Na era de Covid-19, um novo “normal” chegou. À medida que nos isolamos como indivíduos e famílias, precisamos ativar a resiliência de nossas comunidades para reunir informações, planejar intervenções em escolas e hospitais e elaborar estratégias sobre como continuar trabalhando, aprendendo, socializando, amando e desejando, através de telas. Este é um território desconhecido para muitos de nós, e é a primeira vez em nossas vidas que a ordem de distanciamento social foi uma norma em nível global.
China e Europa, bem como cidades americanas como Seattle e New Rochelle, embarcaram nessa jornada algumas semanas antes do resto do mundo. No momento da produção deste artigo, estima-se que os EUA, Inglaterra, França, Espanha e Alemanha estejam aproximadamente 9 a 10 dias atrás da Itália na progressão do COVID-19.
Ouçam o que os italianos gostariam de saber há dez dias – O conselho deles segue diretrizes da Organização Mundial da Saúde, que enfatiza a necessidade de se distanciar socialmente o mais cedo possível para retardar a propagação do vírus e achatar a curva. Mesmo que uma pessoa infectada tenha um caso leve, ela pode ter um impacto significativo se infectar acidentalmente outra pessoa que é mais vulnerável a esta doença. Portanto, devemos perguntar: quando a coisa mais socialmente responsável que podemos fazer é evitar outras pessoas, como podemos manter a conexão social?

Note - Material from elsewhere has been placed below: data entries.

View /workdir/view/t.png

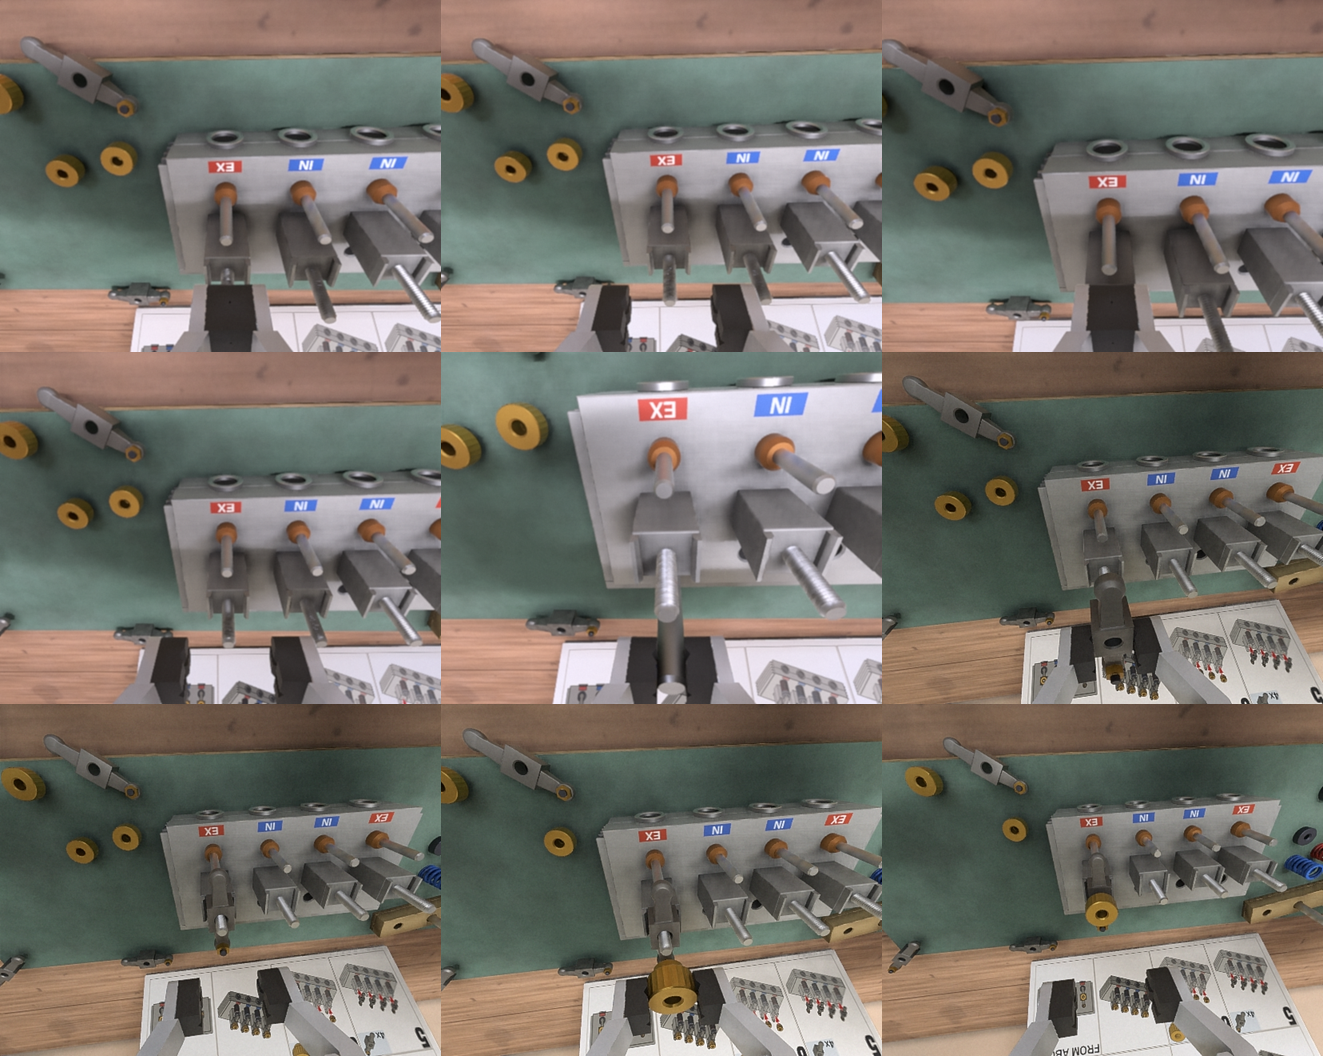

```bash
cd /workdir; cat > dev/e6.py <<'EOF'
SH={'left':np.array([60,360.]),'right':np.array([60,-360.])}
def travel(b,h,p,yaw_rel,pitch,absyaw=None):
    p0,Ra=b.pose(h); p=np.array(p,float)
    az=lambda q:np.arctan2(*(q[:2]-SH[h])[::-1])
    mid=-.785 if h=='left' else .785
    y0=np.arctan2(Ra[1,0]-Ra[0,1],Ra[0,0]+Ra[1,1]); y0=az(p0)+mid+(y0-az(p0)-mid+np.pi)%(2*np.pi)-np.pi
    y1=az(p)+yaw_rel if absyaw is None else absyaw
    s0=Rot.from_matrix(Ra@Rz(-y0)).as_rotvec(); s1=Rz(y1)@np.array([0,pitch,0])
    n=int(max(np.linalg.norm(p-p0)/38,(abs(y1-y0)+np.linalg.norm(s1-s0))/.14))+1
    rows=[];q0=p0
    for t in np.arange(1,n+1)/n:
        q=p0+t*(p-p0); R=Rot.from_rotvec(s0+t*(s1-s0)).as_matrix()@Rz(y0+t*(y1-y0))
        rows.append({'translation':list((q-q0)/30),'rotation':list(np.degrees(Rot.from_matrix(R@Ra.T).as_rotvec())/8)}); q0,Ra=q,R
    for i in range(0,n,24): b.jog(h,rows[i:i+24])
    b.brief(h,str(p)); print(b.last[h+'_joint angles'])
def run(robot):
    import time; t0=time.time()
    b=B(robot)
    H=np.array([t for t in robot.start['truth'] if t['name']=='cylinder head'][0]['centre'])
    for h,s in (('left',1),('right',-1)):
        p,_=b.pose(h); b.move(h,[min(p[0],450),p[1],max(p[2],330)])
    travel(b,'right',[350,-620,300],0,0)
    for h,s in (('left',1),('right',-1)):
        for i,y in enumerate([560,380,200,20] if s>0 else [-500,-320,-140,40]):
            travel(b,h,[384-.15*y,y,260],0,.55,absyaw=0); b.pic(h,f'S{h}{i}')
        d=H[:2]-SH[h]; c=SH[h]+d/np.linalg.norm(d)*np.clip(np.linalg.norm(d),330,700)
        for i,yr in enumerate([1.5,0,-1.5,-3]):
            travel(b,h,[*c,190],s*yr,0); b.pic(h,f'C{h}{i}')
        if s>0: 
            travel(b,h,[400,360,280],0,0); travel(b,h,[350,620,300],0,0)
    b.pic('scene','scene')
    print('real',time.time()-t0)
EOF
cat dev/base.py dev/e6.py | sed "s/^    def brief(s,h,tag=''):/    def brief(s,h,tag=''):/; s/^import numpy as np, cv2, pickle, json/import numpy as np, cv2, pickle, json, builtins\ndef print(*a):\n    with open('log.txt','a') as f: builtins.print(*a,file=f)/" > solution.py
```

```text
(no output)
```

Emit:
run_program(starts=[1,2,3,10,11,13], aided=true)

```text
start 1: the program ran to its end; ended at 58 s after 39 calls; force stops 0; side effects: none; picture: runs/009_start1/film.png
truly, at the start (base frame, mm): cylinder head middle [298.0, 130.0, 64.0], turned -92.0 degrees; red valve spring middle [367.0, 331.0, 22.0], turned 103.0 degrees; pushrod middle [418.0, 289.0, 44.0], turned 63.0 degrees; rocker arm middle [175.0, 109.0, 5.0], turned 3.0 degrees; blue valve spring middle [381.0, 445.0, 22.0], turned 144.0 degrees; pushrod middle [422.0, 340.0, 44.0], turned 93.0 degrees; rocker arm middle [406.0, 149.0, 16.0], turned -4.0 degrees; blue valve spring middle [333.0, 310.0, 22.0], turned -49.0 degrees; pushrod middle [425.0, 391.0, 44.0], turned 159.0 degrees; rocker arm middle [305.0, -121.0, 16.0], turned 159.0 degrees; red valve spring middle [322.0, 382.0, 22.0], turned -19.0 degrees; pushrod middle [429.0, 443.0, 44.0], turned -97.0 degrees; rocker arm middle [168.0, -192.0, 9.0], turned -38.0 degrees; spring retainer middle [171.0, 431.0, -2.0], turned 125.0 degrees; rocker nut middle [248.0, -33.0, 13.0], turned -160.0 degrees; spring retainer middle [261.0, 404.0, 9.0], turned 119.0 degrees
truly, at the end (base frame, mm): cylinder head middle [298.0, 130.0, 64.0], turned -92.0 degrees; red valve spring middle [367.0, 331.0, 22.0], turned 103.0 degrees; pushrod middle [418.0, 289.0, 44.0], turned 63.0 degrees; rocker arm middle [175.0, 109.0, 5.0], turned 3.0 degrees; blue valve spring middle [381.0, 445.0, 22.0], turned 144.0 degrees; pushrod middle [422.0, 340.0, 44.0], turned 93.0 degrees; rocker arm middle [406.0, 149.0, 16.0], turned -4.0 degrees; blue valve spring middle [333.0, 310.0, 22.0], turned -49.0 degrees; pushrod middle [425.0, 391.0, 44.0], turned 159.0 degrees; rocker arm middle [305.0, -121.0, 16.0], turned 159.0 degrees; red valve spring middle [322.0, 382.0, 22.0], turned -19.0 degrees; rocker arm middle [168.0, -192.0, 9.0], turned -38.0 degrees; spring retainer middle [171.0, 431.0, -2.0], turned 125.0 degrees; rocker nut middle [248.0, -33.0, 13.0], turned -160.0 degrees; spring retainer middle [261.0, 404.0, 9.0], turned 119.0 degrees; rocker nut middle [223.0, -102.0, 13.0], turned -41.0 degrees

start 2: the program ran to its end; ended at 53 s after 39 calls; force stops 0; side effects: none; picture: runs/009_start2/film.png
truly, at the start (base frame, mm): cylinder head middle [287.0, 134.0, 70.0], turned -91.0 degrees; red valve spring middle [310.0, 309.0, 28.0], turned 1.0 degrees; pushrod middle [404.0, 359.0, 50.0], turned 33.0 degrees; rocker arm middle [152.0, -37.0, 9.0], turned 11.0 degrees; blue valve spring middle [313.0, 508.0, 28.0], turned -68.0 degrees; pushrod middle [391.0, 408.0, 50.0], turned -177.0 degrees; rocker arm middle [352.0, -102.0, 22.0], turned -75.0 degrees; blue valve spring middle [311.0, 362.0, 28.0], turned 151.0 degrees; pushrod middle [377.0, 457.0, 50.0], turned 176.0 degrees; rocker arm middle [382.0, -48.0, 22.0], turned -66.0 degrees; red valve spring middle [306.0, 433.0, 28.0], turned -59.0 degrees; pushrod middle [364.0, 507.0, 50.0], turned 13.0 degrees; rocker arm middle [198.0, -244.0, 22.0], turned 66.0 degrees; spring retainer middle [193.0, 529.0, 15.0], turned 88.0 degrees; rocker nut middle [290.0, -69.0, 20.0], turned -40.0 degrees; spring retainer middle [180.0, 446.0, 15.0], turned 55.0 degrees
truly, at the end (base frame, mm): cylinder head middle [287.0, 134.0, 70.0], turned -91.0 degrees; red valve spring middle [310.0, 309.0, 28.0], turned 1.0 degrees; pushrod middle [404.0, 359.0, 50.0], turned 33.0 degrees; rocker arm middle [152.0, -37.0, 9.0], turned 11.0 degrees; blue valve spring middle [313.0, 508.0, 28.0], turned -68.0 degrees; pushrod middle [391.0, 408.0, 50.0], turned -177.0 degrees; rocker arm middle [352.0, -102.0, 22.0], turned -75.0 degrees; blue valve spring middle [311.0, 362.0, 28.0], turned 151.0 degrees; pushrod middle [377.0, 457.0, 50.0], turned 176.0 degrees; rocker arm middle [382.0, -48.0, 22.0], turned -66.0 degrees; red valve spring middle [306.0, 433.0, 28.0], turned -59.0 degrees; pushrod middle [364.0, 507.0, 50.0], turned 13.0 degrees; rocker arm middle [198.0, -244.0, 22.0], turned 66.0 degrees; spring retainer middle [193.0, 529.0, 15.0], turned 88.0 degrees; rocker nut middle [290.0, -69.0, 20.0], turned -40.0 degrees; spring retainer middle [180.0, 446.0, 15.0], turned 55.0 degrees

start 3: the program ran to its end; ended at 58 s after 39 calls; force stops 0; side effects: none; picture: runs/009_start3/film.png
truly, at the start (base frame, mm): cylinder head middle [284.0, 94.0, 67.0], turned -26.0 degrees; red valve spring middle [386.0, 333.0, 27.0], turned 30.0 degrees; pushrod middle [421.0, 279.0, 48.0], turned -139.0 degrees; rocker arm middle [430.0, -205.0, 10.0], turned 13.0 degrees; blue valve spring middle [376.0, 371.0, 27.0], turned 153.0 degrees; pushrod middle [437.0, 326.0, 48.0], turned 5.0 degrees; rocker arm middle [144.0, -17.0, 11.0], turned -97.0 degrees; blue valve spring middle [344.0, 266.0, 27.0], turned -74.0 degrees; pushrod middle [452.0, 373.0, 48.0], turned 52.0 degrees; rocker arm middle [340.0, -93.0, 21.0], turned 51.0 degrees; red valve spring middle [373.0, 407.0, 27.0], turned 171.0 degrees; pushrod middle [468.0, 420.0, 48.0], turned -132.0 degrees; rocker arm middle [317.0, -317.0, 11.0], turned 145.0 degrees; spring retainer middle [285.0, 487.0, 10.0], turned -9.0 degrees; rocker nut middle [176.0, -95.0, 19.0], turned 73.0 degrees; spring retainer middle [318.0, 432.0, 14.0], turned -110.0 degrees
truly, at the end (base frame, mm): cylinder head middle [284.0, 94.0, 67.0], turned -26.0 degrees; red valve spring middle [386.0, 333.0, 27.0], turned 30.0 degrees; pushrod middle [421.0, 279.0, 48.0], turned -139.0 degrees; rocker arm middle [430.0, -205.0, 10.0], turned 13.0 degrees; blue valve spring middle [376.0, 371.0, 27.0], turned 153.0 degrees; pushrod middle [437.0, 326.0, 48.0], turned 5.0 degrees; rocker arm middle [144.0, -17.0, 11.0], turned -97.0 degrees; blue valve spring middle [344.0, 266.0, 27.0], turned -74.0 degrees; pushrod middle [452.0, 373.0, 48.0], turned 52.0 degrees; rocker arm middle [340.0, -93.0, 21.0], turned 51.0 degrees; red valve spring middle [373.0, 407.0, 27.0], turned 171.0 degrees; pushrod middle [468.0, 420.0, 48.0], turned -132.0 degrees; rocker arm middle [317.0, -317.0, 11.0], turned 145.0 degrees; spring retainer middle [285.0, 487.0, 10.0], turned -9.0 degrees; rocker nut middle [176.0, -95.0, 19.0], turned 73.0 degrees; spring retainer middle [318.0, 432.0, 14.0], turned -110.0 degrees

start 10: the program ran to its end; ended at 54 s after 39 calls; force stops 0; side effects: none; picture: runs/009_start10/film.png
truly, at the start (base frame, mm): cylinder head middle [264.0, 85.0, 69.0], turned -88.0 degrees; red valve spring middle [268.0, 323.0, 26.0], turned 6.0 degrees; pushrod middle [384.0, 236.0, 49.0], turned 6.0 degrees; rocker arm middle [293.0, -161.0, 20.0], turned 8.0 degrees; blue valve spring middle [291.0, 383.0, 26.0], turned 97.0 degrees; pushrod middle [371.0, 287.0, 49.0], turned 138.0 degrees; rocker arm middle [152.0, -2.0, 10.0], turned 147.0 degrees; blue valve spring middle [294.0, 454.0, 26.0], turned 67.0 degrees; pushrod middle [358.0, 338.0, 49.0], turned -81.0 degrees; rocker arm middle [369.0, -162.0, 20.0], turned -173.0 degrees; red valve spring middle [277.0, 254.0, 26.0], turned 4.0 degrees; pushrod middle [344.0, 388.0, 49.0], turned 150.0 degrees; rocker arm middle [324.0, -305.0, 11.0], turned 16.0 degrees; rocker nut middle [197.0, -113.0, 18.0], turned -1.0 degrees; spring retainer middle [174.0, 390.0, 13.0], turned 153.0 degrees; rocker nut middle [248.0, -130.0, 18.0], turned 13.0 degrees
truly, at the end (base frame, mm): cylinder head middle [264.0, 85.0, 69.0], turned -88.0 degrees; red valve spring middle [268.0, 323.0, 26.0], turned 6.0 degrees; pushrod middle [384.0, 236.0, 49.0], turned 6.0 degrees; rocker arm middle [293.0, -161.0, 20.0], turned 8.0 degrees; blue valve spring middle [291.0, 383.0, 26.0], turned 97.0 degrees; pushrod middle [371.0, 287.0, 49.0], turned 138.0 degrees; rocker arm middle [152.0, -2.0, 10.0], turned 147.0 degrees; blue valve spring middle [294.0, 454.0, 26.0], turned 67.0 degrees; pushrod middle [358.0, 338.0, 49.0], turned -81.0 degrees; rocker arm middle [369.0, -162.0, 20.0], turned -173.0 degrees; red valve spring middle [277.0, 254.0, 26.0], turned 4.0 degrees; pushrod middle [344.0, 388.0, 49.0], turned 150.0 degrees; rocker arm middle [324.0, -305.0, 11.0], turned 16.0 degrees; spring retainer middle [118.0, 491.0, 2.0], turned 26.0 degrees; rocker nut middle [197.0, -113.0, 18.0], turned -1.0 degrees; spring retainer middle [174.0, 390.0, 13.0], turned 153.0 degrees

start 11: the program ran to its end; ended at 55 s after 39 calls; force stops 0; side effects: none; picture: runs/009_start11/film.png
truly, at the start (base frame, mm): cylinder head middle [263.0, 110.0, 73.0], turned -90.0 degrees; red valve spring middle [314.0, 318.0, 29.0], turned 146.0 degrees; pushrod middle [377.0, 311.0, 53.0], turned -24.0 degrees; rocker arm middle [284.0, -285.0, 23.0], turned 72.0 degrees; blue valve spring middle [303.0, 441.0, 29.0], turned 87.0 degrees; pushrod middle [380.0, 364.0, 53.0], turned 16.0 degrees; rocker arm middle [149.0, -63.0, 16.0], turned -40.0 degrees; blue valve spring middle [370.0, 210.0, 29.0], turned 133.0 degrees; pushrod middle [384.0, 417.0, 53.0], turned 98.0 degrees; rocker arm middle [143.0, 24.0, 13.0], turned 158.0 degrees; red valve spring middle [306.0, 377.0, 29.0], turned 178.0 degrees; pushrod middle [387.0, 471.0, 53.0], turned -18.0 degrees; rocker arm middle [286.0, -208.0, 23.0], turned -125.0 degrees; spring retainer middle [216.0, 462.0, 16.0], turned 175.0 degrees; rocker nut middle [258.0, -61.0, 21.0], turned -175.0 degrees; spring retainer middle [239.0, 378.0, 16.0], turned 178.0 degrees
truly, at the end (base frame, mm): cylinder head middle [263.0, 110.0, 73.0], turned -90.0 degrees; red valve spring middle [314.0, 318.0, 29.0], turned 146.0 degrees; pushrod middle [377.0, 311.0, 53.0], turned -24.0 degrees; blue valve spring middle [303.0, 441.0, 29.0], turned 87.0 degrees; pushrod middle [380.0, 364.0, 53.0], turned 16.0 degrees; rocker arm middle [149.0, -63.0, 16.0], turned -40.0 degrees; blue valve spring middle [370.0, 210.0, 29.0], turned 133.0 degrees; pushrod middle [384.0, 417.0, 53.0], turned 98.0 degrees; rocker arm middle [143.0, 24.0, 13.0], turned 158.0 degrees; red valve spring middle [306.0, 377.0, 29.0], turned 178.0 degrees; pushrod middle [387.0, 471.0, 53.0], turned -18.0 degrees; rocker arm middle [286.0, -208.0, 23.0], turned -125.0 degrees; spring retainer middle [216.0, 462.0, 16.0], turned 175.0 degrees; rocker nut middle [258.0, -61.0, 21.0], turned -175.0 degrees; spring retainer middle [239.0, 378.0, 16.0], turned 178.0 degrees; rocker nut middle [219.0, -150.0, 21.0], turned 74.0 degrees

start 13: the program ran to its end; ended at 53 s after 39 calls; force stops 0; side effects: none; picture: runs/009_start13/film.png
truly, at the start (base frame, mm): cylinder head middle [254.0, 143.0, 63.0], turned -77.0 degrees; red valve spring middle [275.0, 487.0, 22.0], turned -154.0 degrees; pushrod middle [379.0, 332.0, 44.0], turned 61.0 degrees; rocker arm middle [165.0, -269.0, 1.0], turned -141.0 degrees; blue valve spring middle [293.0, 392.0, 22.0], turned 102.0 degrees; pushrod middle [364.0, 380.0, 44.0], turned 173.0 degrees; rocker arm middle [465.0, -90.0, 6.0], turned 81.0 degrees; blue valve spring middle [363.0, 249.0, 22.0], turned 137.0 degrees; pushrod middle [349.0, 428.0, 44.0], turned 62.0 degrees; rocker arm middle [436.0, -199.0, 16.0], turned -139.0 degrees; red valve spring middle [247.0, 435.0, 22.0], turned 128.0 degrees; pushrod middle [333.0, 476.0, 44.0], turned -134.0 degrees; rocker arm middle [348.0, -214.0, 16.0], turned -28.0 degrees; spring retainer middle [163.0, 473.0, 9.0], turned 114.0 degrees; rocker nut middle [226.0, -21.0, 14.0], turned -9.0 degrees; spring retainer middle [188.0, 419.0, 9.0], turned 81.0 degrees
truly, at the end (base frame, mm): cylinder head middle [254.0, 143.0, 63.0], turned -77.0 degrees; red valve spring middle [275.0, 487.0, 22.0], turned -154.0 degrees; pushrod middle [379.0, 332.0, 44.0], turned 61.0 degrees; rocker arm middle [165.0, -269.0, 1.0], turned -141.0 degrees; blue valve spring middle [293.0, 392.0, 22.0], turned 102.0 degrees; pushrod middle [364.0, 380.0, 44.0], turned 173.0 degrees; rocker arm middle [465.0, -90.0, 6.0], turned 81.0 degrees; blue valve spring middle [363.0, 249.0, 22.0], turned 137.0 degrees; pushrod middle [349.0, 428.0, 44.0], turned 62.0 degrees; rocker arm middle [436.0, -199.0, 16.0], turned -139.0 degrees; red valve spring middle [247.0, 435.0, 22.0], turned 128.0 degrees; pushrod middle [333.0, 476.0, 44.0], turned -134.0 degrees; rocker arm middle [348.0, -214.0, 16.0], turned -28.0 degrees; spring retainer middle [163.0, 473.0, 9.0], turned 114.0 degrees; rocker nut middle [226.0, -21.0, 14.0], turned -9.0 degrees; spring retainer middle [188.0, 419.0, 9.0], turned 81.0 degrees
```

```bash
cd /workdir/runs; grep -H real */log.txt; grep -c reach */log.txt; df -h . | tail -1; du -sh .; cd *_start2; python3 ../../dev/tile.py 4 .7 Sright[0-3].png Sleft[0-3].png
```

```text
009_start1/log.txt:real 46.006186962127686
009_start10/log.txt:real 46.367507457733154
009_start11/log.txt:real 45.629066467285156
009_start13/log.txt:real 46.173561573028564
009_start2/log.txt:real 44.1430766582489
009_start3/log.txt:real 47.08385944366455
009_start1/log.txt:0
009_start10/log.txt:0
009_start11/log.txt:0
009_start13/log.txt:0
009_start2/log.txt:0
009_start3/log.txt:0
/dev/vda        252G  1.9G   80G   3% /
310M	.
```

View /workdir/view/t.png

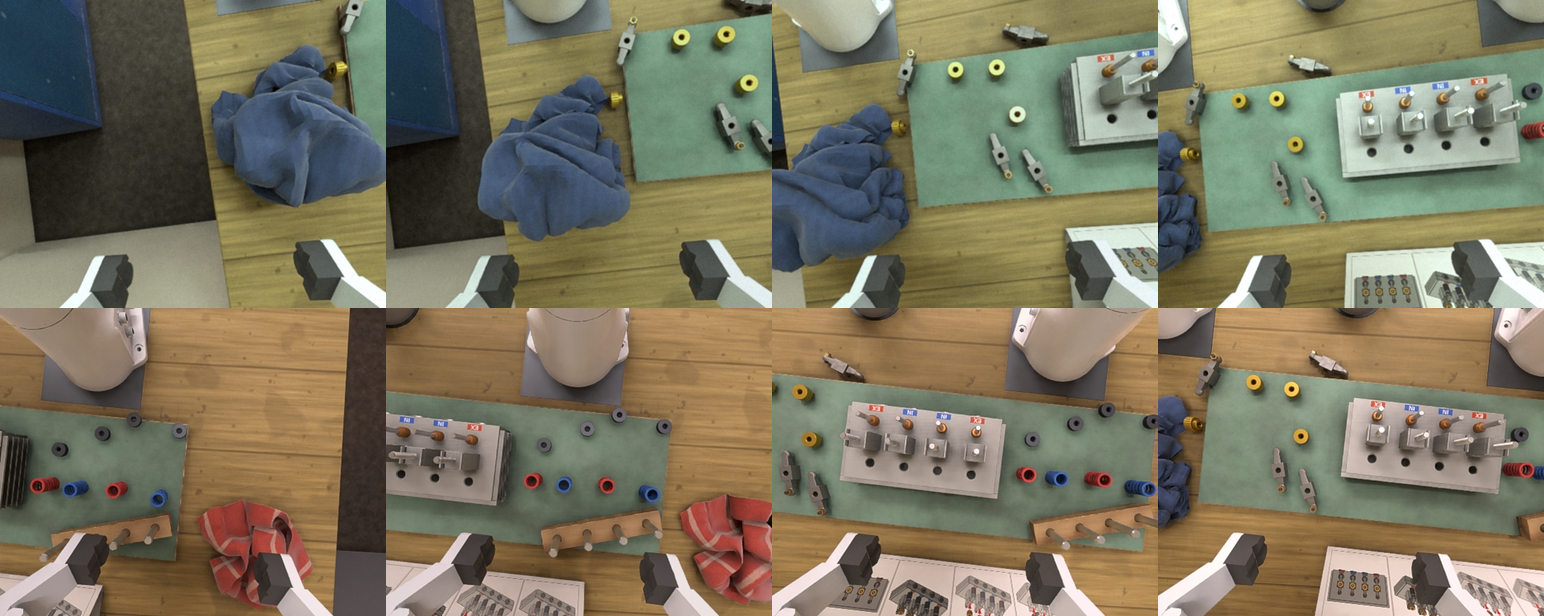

Nós estamos juntos nessa – Devemos reconhecer que estamos entrando em um período de prolongado estresse agudo, de incertezas e que será uma realidade compartilhada – com nossas famílias, comunidades, colegas e toda a humanidade. Devemos estar fisicamente separados, mas estaremos emocional e psicologicamente nisso juntos! Embora as circunstâncias sejam diferentes, essa situação induziu rapidamente um pânico psicológico, não muito diferente do que historicamente ocorreu em resposta a ataques terroristas, desastres naturais e vida nas zonas de guerra, especialmente quando há falta de recursos, as informações são ambíguas e instruções não são claras. É fácil sentir-se impotente. Ativar os recursos de cura coletiva de nossas comunidades – compartilhando histórias e informações precisas, ajudando uns aos outros e elevando o espírito dos outros – é o antídoto mais poderoso para o medo, a solidão e o isolamento.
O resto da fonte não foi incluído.